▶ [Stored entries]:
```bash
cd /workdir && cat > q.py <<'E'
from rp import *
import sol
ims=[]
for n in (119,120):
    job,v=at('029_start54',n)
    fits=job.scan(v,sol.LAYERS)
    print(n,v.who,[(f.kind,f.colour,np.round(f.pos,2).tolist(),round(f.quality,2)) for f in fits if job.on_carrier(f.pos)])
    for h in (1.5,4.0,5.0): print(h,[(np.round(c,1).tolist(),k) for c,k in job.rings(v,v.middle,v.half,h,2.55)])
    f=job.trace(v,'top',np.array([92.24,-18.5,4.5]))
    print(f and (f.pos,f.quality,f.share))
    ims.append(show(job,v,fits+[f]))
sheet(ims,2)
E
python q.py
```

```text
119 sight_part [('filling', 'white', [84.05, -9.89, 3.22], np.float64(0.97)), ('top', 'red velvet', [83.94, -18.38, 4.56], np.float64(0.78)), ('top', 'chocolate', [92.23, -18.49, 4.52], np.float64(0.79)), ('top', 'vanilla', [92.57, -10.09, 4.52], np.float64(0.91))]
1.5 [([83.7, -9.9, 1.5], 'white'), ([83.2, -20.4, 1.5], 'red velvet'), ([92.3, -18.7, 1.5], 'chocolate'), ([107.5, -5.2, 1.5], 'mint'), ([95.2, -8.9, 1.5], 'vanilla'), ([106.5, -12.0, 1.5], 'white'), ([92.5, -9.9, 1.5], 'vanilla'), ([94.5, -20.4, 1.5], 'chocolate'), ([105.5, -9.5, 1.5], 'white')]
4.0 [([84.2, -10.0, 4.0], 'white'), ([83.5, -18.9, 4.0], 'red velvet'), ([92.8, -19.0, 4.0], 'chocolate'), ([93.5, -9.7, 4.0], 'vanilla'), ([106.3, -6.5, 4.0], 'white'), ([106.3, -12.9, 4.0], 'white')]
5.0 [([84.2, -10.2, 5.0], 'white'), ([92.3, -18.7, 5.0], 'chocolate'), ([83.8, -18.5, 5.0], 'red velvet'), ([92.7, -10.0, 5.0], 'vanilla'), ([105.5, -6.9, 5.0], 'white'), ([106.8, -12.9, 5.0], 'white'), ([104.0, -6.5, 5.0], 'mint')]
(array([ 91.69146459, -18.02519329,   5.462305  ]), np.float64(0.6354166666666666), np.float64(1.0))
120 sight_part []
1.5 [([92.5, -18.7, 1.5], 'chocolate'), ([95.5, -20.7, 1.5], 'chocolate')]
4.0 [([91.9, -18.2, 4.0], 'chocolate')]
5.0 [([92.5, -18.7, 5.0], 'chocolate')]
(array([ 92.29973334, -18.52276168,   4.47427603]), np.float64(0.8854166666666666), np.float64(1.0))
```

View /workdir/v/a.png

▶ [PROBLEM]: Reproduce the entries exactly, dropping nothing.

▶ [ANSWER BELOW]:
```bash
cd /workdir && cat > q.py <<'E'
from rp import *
import sol
ims=[]
for n in (119,120):
    job,v=at('029_start54',n)
    fits=job.scan(v,sol.LAYERS)
    print(n,v.who,[(f.kind,f.colour,np.round(f.pos,2).tolist(),round(f.quality,2)) for f in fits if job.on_carrier(f.pos)])
    for h in (1.5,4.0,5.0): print(h,[(np.round(c,1).tolist(),k) for c,k in job.rings(v,v.middle,v.half,h,2.55)])
    f=job.trace(v,'top',np.array([92.24,-18.5,4.5]))
    print(f and (f.pos,f.quality,f.share))
    ims.append(show(job,v,fits+[f]))
sheet(ims,2)
E
python q.py
```

```text
119 sight_part [('filling', 'white', [84.05, -9.89, 3.22], np.float64(0.97)), ('top', 'red velvet', [83.94, -18.38, 4.56], np.float64(0.78)), ('top', 'chocolate', [92.23, -18.49, 4.52], np.float64(0.79)), ('top', 'vanilla', [92.57, -10.09, 4.52], np.float64(0.91))]
1.5 [([83.7, -9.9, 1.5], 'white'), ([83.2, -20.4, 1.5], 'red velvet'), ([92.3, -18.7, 1.5], 'chocolate'), ([107.5, -5.2, 1.5], 'mint'), ([95.2, -8.9, 1.5], 'vanilla'), ([106.5, -12.0, 1.5], 'white'), ([92.5, -9.9, 1.5], 'vanilla'), ([94.5, -20.4, 1.5], 'chocolate'), ([105.5, -9.5, 1.5], 'white')]
4.0 [([84.2, -10.0, 4.0], 'white'), ([83.5, -18.9, 4.0], 'red velvet'), ([92.8, -19.0, 4.0], 'chocolate'), ([93.5, -9.7, 4.0], 'vanilla'), ([106.3, -6.5, 4.0], 'white'), ([106.3, -12.9, 4.0], 'white')]
5.0 [([84.2, -10.2, 5.0], 'white'), ([92.3, -18.7, 5.0], 'chocolate'), ([83.8, -18.5, 5.0], 'red velvet'), ([92.7, -10.0, 5.0], 'vanilla'), ([105.5, -6.9, 5.0], 'white'), ([106.8, -12.9, 5.0], 'white'), ([104.0, -6.5, 5.0], 'mint')]
(array([ 91.69146459, -18.02519329,   5.462305  ]), np.float64(0.6354166666666666), np.float64(1.0))
120 sight_part []
1.5 [([92.5, -18.7, 1.5], 'chocolate'), ([95.5, -20.7, 1.5], 'chocolate')]
4.0 [([91.9, -18.2, 4.0], 'chocolate')]
5.0 [([92.5, -18.7, 5.0], 'chocolate')]
(array([ 92.29973334, -18.52276168,   4.47427603]), np.float64(0.8854166666666666), np.float64(1.0))
```

View /workdir/v/a.png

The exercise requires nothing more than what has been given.